IN DICKINSON LAW’S BACKYARD, THE GENEROSITY OF MARTSON LAW OFFICES

The ties between the Carlisle community and Penn State Dickinson Law run deep. You see them in the many students clerking at nearby law firms, lunching at Brick and Market Cross Pub, attending events at the Carlisle Theatre, and making their homes in central Pennsylvania after graduation.

Those ties remain on constant display at Martson Law Offices, a firm located just a short walk from the Dickinson Law campus on High Street.

The firm, which offers everything from personal injury to criminal defense to family law, employs more than a dozen Dickinson Law alumni, including all but one of the partners. Shareholder Hubert Gilroy ’79 coaches the National Trial Moot Court Team at the school, and the firm recently participated in Cumberland County’s Twelfth Biennial Bench-Bar Conference held at the Law School.

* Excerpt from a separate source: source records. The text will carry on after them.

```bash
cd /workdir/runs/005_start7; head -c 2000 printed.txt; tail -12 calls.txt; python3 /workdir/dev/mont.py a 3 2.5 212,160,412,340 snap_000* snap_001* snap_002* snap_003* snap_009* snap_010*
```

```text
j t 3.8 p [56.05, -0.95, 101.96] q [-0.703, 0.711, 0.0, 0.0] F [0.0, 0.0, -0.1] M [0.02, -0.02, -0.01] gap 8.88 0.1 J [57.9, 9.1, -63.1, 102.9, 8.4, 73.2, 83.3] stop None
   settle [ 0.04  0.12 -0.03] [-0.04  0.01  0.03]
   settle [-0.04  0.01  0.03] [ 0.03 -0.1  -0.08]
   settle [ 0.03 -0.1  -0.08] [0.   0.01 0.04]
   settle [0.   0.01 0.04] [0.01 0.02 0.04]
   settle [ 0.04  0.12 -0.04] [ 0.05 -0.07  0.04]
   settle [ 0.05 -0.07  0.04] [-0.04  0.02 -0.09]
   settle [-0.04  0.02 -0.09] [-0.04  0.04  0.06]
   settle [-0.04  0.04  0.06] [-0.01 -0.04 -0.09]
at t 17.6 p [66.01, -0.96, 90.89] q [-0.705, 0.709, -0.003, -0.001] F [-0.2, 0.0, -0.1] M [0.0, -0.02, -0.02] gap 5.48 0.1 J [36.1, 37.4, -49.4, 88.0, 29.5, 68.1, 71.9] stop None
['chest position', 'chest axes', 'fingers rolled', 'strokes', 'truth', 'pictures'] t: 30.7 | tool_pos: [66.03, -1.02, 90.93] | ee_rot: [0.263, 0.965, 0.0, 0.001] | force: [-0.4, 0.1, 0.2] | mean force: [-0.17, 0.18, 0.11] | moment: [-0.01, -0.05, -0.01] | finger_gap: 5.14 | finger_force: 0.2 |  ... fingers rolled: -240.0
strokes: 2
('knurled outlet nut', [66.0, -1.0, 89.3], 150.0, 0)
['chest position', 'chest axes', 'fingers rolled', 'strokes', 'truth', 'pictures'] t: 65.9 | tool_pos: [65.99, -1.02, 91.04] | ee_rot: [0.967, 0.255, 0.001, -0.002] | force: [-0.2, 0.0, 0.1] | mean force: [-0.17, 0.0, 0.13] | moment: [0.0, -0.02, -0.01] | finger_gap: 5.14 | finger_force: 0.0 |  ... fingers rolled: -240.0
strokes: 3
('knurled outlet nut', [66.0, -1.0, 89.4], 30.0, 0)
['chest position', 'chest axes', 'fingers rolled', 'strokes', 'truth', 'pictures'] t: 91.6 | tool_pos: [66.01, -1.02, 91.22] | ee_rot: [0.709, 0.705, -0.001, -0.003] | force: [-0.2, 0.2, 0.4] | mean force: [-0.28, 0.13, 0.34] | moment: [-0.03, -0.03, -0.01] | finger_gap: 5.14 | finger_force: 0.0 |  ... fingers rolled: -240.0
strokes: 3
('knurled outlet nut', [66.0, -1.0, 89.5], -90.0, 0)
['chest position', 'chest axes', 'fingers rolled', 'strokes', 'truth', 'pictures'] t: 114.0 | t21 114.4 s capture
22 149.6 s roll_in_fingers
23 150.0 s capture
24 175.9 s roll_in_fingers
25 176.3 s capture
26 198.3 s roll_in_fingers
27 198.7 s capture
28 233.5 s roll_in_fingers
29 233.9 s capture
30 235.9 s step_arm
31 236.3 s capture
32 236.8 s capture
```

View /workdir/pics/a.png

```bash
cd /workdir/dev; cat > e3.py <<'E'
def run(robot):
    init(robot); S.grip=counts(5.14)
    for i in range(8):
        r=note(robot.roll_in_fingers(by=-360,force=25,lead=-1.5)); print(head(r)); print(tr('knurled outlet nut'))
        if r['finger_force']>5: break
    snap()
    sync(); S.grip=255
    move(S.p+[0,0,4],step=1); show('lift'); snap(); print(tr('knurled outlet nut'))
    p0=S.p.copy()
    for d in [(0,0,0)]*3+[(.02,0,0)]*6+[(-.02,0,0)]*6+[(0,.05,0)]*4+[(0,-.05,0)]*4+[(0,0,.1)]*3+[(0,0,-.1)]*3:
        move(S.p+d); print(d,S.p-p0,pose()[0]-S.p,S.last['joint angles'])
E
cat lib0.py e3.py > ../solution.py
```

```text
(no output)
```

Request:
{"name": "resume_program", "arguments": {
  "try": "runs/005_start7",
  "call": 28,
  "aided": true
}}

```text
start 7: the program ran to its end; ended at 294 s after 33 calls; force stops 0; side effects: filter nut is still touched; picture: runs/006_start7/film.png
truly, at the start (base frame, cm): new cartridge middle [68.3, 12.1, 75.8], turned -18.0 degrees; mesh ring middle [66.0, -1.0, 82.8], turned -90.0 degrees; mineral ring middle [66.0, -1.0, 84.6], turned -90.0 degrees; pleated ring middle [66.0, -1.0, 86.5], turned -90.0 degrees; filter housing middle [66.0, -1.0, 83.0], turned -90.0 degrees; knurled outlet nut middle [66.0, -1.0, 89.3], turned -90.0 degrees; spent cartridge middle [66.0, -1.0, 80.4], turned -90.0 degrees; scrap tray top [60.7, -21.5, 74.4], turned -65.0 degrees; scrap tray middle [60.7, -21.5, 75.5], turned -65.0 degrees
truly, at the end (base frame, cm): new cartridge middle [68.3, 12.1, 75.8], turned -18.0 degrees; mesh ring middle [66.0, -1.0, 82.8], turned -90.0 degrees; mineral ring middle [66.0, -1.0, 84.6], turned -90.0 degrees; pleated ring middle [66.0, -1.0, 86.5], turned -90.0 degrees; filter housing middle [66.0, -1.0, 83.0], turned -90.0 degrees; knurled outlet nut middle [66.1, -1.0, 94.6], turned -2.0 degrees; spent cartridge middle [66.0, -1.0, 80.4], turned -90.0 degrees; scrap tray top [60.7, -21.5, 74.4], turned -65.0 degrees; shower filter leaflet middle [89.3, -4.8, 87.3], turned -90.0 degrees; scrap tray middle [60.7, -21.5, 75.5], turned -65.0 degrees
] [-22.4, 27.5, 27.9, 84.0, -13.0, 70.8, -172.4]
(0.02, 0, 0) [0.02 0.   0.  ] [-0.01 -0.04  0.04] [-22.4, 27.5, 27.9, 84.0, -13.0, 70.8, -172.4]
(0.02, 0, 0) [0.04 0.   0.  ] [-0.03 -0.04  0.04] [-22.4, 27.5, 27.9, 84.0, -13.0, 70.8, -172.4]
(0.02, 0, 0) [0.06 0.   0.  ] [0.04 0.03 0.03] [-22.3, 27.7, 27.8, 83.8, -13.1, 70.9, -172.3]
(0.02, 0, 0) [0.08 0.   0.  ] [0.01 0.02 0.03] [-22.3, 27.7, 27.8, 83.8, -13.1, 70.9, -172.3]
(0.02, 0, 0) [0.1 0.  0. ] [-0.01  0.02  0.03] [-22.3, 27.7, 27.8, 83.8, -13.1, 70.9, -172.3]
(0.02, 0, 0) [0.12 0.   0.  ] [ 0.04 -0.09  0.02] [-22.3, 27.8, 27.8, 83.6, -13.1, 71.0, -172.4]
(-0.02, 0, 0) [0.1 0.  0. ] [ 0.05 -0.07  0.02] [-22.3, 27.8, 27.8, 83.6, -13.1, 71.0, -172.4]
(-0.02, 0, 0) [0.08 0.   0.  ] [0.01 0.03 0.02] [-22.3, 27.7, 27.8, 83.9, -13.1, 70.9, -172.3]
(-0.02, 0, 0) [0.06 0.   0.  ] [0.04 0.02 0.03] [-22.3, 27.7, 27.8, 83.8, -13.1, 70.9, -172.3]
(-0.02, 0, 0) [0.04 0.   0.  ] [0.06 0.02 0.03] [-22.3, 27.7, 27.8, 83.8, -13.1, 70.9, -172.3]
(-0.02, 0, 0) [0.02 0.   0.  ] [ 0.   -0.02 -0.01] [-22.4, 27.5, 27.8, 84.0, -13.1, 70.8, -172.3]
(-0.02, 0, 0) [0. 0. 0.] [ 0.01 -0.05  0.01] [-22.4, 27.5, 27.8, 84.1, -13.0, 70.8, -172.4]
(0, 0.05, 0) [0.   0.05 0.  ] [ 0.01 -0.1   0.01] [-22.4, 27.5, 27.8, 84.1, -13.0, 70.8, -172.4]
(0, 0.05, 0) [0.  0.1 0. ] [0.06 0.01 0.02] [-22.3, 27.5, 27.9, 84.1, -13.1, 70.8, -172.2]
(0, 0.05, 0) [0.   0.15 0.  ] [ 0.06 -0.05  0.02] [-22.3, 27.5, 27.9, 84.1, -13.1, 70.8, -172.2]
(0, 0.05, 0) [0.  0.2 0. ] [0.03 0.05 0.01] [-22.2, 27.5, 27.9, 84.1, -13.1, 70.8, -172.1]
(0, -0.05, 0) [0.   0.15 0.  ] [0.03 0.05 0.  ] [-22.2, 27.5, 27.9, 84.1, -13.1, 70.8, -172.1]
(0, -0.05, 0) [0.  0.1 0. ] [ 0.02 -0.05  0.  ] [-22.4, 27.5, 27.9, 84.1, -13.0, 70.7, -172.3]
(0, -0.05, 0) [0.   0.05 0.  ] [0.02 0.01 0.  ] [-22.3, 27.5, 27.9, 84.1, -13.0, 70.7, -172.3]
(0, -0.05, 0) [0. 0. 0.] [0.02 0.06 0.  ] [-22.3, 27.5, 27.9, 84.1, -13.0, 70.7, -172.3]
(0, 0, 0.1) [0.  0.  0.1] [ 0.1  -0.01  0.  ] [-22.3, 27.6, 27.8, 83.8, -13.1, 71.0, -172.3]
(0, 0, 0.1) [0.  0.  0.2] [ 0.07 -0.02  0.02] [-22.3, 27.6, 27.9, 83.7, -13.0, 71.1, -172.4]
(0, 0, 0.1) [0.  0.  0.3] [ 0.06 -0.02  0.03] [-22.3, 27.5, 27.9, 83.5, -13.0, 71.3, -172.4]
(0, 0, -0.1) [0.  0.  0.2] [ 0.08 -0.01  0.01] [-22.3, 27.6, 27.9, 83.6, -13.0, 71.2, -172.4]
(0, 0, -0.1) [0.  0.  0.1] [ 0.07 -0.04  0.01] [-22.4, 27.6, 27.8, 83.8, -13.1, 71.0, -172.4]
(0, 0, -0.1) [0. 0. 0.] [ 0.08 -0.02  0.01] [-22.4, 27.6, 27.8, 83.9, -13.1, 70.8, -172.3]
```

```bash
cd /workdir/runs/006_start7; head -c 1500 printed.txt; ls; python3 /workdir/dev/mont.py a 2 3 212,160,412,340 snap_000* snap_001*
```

How important is the Law School to Martson Law Offices? Gilroy notes that the entire office participated in a recent sustaining gift to Dickinson Law, “and the person who seconded that was the only partner who didn’t go to Dickinson Law — who observed how important it was to the other attorneys and the community, and how important it was to our office.”

In addition to making the sustaining donation to the Law School, the firm has encouraged other lawyers in Carlisle to do the same. At Gilroy’s urging, nearby Salzmann Hughes, PC, also endowed a scholarship through the Graduate Scholarship Matching Program.

Gilroy says he’s thrilled to support his alma mater.

“I’m in the community. I can hit the Law School with a rock from where I live. Like the U.S. Army War College and Dickinson College, the Law School is one of the shining jewels of the Carlisle community. It makes the area just a much better place to live and work,” Gilroy says. “Anything that supports our community supports us, so we want to make sure that the Law School is sustaining and the excellence associated with it is sustaining.”

Doing that means staying involved with his alma mater, but it’s not just Gilroy. Many lawyers at the firm maintain close ties to Dickinson Law.

“I’m six generations in Carlisle, Pennsylvania,” says Ivo Otto ’78, whose family was represented by Bill Martson, the firm’s founder. “My family heritage is dairy farming and school teachers. When I showed up, they decided we needed a lawyer in the family, so I became the family lawyer. And it’s continued, because my daughter just graduated, she passed the bar, so now I’ve got an understudy.”

Like her dad, Alexandra E. Otto went to Dickinson Law and now works for Martson Law Offices.

But the elder Otto says the firm’s involvement with Dickinson goes deeper than alumni connections. “We view ourselves as an important part of the town. We’ve all made our livings here,” says Otto. “We’re especially privileged because we live in a wonderful place where our clients are also people we know as friends, people we live with. It’s a blessing to pursue one’s profession in that context, to know your clients and have them know you.”

That, Otto explains, is why Martson Law Offices feels an obligation to the city and to the Law School.

“We’ve got a wonderfully charitable community of people who really want to reach out and help, and the Law School is a huge part of that,” he says.

Indeed, Gilroy has learned just how giving his colleagues and fellow Carlisle residents are through the many hats he wears beyond his office. He’s chairman of a $9 million YMCA capital campaign and has co-chaired the United Way campaign in the past. “Through my wife, Mary, and many of my clients, I have made a lot of connections in the community, and the scope of those connections helped facilitate fundraising opportunities,” says Gilroy.

In a turn of play, this member of the Dickinson Law Association and the Dickinson Law Board of Overseers was honored in 2014 by his classmates, who raised funds to name the Hubert X. Gilroy ’79 Clinic Courtroom and Classroom in the Law School’s clinic building. (“I got a little verklempt, as they say,” Gilroy remembers of the surprise dedication.)

With Dickinson Law such a touchstone for the firm, Otto expects the tight relationship between the Law School and Martson Law Offices to continue for a long time to come.

“It’s a fertile ground with a rich field of candidates for our firm right in our backyard,” he observes. “We pretty much draw exclusively from it. It’s wonderful to have educational institutes in town, and the Law School is part of it. It creates a level of sophistication we wouldn’t otherwise have.”